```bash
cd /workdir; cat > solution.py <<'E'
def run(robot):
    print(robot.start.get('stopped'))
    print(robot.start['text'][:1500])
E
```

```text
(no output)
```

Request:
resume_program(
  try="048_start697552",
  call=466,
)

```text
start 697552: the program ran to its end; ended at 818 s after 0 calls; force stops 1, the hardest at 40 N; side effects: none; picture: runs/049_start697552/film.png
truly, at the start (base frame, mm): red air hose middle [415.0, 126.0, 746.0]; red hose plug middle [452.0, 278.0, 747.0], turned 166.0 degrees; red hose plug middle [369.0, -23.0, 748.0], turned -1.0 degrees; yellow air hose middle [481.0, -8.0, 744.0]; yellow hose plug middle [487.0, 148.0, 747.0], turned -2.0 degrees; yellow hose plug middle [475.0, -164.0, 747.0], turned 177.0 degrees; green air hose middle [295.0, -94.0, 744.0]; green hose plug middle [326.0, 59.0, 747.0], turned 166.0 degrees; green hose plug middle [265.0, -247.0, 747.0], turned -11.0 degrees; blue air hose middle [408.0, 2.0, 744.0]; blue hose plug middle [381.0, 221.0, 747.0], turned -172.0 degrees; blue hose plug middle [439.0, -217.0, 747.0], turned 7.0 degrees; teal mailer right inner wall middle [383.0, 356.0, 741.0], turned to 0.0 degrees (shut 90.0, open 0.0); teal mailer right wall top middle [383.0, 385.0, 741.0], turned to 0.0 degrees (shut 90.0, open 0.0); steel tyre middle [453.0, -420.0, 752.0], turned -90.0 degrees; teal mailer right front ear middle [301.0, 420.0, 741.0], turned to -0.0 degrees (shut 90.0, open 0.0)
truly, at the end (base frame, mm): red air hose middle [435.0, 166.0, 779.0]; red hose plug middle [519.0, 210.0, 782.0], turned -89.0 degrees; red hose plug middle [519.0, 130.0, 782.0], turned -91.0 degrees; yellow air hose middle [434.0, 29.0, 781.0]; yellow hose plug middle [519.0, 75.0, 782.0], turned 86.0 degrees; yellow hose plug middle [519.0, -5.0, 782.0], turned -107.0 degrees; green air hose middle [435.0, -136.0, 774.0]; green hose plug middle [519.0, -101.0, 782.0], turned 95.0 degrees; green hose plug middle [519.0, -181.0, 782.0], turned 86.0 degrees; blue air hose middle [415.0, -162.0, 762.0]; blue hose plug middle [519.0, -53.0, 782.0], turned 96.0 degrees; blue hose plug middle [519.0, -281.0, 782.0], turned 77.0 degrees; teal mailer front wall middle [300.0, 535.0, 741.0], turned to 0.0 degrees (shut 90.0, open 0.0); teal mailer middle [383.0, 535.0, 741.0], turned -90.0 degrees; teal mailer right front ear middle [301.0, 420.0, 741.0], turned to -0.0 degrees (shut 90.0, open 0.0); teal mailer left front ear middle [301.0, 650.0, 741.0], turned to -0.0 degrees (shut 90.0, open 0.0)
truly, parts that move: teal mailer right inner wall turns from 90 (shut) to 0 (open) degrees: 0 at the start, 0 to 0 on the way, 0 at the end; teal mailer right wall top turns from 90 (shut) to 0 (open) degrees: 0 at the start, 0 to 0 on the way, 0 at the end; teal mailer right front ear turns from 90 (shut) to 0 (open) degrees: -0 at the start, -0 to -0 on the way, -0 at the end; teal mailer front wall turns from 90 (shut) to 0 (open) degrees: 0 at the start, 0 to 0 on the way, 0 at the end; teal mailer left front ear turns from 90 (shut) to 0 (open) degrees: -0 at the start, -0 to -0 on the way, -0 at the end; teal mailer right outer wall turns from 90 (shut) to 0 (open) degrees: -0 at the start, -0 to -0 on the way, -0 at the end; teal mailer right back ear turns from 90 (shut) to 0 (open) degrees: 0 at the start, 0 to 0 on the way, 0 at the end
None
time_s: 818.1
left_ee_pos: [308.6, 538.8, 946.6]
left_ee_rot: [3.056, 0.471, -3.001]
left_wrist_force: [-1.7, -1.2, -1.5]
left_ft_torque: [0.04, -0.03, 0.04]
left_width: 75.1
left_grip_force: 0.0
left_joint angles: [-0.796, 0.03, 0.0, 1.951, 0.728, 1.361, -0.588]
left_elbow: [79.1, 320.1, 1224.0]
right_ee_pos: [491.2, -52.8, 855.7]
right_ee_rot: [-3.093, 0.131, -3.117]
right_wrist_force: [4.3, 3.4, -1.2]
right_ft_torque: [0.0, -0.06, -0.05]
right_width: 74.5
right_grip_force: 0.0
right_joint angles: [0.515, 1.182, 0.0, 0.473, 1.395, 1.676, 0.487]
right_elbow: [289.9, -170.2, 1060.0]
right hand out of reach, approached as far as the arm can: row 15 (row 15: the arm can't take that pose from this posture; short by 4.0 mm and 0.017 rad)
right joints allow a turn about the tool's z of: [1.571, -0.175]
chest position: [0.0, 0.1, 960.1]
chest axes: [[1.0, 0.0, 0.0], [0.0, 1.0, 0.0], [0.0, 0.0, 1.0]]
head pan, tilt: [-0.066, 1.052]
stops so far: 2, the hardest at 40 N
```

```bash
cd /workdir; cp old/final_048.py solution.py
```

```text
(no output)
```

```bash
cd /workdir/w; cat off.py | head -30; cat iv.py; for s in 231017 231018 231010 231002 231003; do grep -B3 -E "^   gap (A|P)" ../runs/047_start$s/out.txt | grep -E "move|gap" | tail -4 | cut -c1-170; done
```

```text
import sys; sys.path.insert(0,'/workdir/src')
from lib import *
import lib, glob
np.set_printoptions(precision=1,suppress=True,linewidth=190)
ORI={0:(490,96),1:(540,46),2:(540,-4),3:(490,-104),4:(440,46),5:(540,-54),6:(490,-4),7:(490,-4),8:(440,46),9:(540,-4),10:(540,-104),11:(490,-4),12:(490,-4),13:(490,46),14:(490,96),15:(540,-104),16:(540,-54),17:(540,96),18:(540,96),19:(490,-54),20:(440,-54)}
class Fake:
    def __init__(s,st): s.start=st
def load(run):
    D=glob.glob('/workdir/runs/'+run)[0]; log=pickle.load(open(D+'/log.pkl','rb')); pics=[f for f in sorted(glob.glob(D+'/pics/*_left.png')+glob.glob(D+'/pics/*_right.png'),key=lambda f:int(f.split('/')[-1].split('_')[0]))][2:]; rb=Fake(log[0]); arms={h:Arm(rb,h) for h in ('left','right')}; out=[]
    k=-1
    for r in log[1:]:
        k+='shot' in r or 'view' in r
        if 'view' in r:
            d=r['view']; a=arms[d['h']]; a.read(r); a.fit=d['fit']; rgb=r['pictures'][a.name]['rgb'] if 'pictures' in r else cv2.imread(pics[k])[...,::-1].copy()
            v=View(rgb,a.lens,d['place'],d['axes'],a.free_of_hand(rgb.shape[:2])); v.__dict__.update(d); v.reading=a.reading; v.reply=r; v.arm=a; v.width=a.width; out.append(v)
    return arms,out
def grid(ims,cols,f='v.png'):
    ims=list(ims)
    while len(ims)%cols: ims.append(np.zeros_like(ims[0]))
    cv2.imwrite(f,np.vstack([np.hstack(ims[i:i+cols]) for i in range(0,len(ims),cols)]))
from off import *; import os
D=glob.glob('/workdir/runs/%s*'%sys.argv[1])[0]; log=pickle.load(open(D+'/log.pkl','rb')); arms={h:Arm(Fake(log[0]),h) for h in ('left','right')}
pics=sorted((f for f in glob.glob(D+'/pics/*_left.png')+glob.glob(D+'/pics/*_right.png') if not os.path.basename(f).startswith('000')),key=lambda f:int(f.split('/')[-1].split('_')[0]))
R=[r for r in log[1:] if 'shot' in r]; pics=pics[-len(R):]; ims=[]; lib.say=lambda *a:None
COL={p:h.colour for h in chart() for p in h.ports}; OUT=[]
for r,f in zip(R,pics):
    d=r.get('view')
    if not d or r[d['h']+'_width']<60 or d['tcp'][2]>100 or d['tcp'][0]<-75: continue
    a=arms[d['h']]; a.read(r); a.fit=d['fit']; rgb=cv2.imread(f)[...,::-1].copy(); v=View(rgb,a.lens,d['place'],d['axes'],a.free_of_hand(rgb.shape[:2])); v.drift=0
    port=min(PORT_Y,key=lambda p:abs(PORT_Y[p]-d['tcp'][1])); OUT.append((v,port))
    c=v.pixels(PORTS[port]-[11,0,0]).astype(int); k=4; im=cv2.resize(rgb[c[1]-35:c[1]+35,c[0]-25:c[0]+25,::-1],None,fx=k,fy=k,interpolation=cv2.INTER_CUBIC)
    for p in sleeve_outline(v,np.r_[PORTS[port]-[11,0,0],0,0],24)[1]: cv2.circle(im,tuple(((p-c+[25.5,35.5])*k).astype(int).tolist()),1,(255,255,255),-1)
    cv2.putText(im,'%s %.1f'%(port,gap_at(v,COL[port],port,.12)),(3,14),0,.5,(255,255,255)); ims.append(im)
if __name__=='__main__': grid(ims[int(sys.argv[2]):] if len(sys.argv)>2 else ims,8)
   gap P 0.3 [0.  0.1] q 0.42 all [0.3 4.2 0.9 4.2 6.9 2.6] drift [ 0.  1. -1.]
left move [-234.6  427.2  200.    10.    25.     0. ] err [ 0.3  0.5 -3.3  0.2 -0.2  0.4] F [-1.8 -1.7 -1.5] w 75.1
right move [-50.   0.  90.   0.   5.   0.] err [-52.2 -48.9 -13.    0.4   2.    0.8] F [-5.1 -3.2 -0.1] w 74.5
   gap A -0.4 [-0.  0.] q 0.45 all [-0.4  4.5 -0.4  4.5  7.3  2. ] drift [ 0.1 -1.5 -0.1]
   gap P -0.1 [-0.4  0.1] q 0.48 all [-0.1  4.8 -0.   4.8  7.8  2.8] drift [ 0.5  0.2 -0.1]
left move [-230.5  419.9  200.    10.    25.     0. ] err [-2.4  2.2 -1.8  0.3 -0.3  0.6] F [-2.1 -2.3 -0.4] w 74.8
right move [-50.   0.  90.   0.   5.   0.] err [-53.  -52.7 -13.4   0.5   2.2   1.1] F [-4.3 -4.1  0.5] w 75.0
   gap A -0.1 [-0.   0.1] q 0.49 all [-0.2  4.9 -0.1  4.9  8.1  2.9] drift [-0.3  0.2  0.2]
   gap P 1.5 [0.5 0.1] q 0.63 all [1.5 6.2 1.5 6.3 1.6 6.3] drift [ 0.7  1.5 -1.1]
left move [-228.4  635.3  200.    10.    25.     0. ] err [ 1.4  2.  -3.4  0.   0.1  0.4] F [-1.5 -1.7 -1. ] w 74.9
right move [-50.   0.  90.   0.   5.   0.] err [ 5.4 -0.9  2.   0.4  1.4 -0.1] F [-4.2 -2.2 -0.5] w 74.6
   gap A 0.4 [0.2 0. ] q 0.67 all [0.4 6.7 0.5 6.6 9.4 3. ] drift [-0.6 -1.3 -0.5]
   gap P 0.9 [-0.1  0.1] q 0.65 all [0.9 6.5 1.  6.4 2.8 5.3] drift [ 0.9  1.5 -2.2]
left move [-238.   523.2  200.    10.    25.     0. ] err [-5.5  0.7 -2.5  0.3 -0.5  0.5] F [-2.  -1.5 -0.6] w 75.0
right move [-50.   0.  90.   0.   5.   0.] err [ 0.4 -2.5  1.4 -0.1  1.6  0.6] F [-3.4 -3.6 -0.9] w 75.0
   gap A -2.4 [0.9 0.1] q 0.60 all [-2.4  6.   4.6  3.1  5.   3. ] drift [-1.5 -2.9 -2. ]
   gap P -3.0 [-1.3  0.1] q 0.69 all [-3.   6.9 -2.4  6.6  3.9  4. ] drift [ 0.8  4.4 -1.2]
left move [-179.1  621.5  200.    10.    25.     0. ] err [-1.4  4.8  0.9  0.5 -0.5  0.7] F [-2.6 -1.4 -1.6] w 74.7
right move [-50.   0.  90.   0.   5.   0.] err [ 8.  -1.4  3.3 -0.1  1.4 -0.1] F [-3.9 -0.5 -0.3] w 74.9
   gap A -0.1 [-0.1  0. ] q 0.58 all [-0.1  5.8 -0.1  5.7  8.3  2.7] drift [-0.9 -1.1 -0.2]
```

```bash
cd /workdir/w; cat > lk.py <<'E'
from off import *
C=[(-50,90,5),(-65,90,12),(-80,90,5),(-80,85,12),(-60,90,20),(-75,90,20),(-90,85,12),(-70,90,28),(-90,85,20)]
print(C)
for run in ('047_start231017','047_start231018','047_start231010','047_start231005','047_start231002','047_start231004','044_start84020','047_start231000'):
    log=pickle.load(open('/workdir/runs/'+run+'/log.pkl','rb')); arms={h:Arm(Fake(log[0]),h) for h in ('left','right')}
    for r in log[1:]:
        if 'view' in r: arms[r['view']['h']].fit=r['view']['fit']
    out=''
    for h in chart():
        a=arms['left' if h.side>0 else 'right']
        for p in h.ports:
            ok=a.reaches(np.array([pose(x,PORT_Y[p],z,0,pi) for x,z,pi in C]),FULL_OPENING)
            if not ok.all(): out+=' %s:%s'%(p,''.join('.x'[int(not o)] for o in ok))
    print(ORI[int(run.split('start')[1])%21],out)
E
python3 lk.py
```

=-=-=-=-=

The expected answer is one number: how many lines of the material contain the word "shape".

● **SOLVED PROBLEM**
2